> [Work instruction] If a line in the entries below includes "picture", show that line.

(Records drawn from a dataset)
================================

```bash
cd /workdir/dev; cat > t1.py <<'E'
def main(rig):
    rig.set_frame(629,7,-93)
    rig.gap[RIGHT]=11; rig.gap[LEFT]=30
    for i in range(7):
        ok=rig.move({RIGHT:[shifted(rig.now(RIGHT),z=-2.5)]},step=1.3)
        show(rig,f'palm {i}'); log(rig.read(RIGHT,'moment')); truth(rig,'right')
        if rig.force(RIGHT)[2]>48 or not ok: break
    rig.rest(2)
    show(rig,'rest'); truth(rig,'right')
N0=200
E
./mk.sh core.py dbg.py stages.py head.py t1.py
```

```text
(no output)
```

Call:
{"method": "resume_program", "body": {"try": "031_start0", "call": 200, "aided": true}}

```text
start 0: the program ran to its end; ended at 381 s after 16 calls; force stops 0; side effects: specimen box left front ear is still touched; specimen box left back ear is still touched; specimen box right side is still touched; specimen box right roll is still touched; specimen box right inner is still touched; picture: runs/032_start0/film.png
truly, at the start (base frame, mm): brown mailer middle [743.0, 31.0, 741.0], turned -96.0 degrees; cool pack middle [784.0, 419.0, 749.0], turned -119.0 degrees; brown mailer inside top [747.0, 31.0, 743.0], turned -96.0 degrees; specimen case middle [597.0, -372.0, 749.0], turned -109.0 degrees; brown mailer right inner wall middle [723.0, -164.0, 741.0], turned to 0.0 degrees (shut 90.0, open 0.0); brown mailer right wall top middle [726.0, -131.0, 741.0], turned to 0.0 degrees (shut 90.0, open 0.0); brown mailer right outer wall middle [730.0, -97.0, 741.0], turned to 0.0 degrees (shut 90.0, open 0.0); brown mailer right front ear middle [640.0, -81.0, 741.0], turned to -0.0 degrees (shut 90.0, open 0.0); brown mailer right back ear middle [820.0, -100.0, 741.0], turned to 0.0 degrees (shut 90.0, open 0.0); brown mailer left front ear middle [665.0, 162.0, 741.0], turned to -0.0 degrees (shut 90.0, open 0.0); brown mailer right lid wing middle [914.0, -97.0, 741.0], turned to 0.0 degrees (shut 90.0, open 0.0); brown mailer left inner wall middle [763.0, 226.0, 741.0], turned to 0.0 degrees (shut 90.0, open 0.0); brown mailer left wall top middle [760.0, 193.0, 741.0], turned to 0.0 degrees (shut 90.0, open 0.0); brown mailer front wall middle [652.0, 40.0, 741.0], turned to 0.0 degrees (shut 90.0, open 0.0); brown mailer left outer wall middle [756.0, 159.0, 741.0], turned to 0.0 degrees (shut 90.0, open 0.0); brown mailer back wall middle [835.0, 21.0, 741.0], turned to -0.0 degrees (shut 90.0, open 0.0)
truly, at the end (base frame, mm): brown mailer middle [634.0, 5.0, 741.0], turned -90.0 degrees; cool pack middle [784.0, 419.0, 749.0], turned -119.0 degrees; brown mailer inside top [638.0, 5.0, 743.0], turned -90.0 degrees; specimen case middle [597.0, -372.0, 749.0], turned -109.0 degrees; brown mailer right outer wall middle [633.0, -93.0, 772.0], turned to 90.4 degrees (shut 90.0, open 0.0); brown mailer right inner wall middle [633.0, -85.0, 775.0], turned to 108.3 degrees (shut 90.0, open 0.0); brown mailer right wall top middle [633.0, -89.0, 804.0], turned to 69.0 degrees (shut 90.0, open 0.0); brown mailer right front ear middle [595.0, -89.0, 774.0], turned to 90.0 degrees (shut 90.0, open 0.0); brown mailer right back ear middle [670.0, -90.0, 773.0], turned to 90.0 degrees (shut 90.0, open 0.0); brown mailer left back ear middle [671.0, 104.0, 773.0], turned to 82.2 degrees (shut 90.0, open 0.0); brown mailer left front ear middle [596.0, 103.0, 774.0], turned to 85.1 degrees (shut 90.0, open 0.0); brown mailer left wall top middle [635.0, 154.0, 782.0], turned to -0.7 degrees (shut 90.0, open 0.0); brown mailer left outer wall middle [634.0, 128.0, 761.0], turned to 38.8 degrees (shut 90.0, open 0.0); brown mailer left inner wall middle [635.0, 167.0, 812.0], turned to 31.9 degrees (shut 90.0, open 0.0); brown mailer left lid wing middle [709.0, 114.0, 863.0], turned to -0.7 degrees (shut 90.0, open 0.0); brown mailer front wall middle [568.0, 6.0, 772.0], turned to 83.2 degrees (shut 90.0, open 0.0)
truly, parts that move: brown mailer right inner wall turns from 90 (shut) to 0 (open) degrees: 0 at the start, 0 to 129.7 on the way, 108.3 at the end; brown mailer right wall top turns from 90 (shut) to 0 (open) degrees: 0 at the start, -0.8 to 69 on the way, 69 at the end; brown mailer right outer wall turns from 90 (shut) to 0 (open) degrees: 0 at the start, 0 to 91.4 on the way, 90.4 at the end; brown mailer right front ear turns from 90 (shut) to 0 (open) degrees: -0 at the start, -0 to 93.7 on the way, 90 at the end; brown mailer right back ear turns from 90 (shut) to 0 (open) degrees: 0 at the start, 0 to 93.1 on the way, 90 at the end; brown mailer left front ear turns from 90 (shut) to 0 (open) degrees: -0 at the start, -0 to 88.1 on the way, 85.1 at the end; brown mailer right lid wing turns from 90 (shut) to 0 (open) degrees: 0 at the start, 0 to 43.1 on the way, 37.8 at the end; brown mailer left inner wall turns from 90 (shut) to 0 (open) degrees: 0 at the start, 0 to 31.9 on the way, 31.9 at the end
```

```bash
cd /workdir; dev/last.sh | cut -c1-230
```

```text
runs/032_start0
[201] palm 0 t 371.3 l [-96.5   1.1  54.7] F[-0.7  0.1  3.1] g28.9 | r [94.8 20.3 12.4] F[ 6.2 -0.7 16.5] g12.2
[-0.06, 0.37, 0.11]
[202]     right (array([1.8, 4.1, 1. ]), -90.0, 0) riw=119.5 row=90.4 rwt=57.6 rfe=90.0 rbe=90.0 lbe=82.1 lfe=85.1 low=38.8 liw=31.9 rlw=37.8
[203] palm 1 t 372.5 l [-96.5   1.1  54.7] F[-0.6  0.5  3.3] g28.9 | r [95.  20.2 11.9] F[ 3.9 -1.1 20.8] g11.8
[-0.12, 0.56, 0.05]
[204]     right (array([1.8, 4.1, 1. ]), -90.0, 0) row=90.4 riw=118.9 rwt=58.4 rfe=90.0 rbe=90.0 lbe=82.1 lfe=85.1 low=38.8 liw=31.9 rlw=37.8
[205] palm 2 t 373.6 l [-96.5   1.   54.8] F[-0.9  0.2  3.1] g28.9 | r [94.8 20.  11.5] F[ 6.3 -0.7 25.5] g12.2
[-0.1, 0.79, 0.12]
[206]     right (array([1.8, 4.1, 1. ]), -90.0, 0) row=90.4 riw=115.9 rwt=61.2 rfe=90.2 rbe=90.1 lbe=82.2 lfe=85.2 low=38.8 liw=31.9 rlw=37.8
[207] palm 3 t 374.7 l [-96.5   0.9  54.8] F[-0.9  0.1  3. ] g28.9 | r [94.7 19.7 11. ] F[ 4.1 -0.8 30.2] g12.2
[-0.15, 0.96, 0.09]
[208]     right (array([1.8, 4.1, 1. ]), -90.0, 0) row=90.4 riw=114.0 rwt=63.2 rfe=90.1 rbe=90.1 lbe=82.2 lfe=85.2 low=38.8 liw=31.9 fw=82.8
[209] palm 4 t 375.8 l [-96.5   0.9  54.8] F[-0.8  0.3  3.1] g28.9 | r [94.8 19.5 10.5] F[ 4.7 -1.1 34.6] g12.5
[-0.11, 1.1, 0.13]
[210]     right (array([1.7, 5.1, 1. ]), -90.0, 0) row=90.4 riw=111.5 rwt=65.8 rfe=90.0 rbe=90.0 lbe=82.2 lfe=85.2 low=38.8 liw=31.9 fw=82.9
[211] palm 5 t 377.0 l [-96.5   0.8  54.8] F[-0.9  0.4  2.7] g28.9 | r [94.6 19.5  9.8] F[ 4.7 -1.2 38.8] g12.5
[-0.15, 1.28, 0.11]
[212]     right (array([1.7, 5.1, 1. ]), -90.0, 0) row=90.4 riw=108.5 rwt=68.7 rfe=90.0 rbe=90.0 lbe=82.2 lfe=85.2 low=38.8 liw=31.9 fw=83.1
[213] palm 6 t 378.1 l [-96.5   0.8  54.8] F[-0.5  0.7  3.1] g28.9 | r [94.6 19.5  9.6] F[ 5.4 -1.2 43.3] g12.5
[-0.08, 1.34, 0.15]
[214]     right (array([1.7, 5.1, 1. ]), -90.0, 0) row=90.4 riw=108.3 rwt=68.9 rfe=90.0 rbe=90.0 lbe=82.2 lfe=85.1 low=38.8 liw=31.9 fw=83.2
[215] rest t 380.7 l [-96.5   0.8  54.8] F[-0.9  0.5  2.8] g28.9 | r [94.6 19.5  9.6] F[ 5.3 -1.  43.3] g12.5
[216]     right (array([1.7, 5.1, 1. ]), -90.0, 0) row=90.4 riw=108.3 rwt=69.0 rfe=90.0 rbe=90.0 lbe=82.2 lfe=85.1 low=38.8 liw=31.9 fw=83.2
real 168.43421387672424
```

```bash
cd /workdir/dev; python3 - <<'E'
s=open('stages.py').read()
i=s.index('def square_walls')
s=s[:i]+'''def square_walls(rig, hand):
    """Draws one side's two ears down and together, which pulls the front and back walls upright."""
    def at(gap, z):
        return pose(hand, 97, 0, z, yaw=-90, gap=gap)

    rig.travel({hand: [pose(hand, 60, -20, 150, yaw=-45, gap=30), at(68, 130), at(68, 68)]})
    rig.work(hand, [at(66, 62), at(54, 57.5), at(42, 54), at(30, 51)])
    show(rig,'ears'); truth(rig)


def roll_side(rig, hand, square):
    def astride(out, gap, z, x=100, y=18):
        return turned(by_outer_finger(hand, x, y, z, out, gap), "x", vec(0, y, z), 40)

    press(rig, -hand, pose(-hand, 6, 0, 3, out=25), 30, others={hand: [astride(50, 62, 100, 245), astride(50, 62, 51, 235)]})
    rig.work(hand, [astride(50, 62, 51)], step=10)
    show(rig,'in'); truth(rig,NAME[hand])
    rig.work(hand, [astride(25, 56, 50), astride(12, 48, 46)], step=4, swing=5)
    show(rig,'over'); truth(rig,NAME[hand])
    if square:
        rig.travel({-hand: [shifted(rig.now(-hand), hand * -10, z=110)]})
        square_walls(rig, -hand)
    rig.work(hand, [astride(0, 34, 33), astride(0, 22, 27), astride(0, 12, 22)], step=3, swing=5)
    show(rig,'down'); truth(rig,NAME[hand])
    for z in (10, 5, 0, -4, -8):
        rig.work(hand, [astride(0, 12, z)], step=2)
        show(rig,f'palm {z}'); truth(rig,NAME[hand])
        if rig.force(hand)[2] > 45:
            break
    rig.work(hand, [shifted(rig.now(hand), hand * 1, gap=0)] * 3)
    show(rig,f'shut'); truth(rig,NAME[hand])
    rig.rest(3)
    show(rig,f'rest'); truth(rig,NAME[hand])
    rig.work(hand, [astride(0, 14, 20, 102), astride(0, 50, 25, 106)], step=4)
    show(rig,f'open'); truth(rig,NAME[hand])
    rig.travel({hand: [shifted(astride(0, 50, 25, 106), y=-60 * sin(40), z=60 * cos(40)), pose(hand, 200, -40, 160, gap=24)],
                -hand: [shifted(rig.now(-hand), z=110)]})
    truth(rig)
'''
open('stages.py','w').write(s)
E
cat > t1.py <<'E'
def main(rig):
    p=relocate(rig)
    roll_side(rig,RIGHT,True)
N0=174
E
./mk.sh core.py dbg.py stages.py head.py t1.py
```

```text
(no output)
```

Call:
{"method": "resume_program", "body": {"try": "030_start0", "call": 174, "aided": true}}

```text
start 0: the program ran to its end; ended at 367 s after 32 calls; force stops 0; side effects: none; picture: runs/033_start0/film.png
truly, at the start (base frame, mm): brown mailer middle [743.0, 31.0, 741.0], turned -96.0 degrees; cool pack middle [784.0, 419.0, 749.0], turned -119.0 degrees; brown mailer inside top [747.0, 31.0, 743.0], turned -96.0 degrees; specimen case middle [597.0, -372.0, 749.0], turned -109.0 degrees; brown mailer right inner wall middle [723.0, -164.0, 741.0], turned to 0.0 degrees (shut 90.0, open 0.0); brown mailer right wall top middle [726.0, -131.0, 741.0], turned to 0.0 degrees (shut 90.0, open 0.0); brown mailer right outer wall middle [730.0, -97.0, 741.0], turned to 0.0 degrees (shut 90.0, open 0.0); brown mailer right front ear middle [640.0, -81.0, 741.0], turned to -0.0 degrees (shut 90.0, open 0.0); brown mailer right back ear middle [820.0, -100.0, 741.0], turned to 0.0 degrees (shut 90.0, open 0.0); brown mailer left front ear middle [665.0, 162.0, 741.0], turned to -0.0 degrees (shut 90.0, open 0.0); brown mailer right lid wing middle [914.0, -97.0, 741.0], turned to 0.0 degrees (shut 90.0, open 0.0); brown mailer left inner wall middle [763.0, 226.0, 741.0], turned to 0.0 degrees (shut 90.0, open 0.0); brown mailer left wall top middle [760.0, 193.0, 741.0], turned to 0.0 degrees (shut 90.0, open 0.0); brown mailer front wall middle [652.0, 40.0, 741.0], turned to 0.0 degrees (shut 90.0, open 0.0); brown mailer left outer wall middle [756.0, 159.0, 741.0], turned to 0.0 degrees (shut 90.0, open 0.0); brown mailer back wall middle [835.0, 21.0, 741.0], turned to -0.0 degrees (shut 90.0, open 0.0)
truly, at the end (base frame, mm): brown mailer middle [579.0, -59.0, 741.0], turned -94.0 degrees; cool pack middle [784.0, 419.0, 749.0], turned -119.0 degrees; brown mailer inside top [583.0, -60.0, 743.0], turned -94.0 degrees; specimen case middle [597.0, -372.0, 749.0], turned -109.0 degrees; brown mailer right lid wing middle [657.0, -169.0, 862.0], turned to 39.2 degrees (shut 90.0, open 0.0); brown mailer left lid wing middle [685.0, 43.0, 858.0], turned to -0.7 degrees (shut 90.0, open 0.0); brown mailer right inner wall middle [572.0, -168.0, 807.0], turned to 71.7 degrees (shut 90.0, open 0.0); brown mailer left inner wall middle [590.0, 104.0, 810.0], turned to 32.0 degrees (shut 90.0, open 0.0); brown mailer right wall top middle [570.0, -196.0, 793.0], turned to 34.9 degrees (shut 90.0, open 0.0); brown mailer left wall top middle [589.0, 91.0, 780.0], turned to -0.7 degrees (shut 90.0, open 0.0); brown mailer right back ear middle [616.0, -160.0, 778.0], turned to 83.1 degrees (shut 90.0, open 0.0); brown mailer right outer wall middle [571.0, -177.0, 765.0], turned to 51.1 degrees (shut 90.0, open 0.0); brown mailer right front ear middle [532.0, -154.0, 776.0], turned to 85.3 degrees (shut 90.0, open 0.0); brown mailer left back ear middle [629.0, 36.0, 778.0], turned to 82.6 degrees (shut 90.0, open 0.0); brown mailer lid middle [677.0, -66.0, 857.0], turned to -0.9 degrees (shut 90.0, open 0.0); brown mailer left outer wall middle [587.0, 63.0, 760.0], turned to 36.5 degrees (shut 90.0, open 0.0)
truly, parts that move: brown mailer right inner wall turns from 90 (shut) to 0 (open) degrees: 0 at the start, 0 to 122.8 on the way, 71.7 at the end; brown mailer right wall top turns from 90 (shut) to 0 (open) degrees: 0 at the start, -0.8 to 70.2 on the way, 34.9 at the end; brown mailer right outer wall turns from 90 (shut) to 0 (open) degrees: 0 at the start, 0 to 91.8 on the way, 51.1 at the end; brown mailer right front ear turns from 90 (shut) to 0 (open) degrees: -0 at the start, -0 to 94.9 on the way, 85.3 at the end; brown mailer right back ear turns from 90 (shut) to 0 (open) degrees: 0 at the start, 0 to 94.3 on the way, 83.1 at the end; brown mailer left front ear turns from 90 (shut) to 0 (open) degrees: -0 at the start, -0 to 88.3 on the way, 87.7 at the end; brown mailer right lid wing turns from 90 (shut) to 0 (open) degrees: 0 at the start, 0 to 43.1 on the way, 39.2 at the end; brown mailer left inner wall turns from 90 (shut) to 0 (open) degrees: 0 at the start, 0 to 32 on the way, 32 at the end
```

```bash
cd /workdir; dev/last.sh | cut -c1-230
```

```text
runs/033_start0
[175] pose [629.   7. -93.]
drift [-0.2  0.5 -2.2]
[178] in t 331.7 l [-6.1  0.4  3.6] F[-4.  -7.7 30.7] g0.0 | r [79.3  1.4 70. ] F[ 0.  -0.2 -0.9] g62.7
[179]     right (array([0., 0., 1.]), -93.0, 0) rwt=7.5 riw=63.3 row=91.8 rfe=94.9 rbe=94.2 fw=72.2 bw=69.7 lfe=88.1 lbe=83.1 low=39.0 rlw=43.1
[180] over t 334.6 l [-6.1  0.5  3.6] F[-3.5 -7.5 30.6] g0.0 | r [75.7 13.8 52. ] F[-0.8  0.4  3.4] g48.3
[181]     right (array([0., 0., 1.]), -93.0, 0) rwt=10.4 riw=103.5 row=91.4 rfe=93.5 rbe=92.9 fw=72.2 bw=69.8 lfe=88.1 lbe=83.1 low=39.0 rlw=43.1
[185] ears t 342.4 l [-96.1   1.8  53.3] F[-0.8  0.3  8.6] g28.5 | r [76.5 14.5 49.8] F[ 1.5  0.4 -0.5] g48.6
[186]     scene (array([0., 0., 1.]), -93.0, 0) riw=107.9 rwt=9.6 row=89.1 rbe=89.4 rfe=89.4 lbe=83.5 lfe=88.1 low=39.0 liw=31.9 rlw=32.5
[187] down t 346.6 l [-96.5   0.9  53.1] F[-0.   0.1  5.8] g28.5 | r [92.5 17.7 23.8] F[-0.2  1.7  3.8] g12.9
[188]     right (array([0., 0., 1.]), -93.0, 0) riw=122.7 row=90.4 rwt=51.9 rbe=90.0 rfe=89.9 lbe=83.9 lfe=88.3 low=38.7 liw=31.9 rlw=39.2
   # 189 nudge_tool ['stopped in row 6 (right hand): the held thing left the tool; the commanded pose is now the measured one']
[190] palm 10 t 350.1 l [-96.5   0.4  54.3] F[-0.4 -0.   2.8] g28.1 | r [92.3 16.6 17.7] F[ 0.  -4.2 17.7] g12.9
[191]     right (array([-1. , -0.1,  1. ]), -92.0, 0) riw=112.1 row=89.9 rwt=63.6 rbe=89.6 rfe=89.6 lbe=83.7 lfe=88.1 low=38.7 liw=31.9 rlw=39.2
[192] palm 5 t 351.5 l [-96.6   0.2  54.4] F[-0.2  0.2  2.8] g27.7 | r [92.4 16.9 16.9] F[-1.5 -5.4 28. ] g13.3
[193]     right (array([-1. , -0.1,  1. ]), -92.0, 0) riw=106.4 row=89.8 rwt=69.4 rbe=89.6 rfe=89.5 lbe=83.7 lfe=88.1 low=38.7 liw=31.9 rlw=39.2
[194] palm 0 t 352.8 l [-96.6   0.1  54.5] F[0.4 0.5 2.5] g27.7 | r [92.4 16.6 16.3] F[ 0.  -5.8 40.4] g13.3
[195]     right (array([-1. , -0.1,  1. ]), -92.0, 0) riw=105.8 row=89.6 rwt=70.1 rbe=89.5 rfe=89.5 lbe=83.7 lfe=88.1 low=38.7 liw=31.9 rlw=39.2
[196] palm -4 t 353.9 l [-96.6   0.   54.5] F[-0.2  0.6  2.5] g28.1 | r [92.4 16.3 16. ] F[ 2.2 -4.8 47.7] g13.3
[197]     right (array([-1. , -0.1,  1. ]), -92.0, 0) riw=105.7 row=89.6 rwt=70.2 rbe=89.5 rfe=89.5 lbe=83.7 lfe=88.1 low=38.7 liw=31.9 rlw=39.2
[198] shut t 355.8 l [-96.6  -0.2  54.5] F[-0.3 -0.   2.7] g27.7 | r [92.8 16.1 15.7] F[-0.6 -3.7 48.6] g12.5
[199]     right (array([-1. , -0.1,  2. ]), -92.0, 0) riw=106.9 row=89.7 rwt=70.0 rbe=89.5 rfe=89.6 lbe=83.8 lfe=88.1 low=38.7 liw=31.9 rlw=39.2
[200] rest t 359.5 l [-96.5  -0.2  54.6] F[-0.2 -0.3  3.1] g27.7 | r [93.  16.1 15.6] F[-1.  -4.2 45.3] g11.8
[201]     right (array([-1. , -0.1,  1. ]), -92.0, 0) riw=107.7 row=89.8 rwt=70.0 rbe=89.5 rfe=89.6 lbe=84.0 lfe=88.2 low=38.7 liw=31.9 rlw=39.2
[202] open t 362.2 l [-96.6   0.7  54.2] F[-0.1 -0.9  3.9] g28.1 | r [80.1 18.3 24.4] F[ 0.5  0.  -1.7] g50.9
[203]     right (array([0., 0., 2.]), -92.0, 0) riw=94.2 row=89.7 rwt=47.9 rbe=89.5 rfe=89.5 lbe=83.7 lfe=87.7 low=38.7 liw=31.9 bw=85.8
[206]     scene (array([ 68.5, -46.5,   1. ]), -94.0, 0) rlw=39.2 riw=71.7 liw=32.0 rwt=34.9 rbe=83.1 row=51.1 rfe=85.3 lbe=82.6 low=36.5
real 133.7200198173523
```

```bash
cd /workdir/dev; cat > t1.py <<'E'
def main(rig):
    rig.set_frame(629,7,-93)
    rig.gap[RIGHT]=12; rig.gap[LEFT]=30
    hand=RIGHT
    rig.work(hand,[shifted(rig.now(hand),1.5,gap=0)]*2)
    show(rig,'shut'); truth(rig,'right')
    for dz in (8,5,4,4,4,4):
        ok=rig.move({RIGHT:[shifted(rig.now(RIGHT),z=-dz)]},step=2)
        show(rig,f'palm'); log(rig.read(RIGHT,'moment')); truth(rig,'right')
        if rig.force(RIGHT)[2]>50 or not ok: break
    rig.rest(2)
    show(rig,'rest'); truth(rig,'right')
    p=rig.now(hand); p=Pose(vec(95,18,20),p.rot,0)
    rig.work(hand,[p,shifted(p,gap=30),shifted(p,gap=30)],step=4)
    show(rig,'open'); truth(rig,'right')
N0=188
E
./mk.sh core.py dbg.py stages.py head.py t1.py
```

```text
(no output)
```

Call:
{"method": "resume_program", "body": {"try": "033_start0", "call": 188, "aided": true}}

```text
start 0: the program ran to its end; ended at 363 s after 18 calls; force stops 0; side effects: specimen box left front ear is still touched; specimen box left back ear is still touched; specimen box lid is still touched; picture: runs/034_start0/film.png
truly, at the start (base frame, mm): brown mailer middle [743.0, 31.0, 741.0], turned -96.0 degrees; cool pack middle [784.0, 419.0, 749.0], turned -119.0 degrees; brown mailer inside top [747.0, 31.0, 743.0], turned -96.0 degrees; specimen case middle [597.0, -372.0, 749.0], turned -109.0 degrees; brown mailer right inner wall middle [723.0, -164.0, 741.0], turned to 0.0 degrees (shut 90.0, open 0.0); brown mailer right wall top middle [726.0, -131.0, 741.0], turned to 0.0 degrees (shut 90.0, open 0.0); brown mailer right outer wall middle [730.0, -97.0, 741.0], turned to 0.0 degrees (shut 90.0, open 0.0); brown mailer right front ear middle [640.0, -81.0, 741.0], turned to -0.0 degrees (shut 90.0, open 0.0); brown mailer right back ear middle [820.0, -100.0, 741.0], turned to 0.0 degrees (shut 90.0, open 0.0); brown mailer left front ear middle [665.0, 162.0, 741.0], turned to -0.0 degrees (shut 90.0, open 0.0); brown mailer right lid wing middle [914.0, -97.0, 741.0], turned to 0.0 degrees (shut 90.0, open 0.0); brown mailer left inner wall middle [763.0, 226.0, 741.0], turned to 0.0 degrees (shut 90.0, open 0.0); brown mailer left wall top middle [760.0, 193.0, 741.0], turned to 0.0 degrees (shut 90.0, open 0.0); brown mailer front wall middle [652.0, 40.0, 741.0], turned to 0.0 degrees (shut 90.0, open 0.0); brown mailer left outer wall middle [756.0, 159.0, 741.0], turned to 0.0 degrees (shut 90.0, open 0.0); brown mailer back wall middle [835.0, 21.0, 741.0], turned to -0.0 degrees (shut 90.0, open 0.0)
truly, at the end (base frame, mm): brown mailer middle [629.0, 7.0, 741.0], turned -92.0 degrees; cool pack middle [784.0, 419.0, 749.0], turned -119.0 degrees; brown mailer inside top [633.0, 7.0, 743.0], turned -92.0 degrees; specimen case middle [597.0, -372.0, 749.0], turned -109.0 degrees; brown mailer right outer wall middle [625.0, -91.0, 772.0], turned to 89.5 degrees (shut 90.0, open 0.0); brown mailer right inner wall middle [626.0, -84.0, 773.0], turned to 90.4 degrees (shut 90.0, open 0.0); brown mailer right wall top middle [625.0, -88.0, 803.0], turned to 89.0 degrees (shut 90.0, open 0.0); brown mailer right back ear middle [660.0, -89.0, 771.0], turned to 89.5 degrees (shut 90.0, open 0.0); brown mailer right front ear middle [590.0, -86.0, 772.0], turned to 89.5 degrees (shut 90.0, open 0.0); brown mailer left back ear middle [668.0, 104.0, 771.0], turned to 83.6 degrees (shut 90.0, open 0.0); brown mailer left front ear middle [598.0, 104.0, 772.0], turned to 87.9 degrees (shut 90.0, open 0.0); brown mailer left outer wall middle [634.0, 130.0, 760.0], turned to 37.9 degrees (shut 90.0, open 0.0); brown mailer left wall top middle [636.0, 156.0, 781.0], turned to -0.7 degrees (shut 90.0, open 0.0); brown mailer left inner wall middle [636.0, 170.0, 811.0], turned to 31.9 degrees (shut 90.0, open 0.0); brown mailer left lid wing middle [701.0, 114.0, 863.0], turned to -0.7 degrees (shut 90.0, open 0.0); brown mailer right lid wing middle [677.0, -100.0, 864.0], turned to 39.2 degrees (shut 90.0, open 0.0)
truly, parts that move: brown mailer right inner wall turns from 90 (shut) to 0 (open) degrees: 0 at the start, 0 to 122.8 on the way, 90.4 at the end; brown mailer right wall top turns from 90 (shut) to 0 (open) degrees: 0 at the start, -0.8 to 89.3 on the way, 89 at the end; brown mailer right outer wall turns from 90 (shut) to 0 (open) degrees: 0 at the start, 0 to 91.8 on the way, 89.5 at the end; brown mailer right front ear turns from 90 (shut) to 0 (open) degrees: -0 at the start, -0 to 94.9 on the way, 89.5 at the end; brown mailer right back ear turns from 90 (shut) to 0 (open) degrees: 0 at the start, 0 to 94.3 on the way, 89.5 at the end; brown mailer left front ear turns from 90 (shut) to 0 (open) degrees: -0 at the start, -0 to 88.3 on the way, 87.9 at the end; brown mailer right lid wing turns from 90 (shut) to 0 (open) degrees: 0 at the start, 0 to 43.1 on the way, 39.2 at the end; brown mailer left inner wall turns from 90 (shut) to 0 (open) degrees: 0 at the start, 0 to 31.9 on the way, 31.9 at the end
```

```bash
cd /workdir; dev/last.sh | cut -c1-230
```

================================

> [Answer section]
start 0: the program ran to its end; ended at 381 s after 16 calls; force stops 0; side effects: specimen box left front ear is still touched; specimen box left back ear is still touched; specimen box right side is still touched; specimen box right roll is still touched; specimen box right inner is still touched; picture: runs/032_start0/film.png
start 0: the program ran to its end; ended at 367 s after 32 calls; force stops 0; side effects: none; picture: runs/033_start0/film.png
start 0: the program ran to its end; ended at 363 s after 18 calls; force stops 0; side effects: specimen box left front ear is still touched; specimen box left back ear is still touched; specimen box lid is still touched; picture: runs/034_start0/film.png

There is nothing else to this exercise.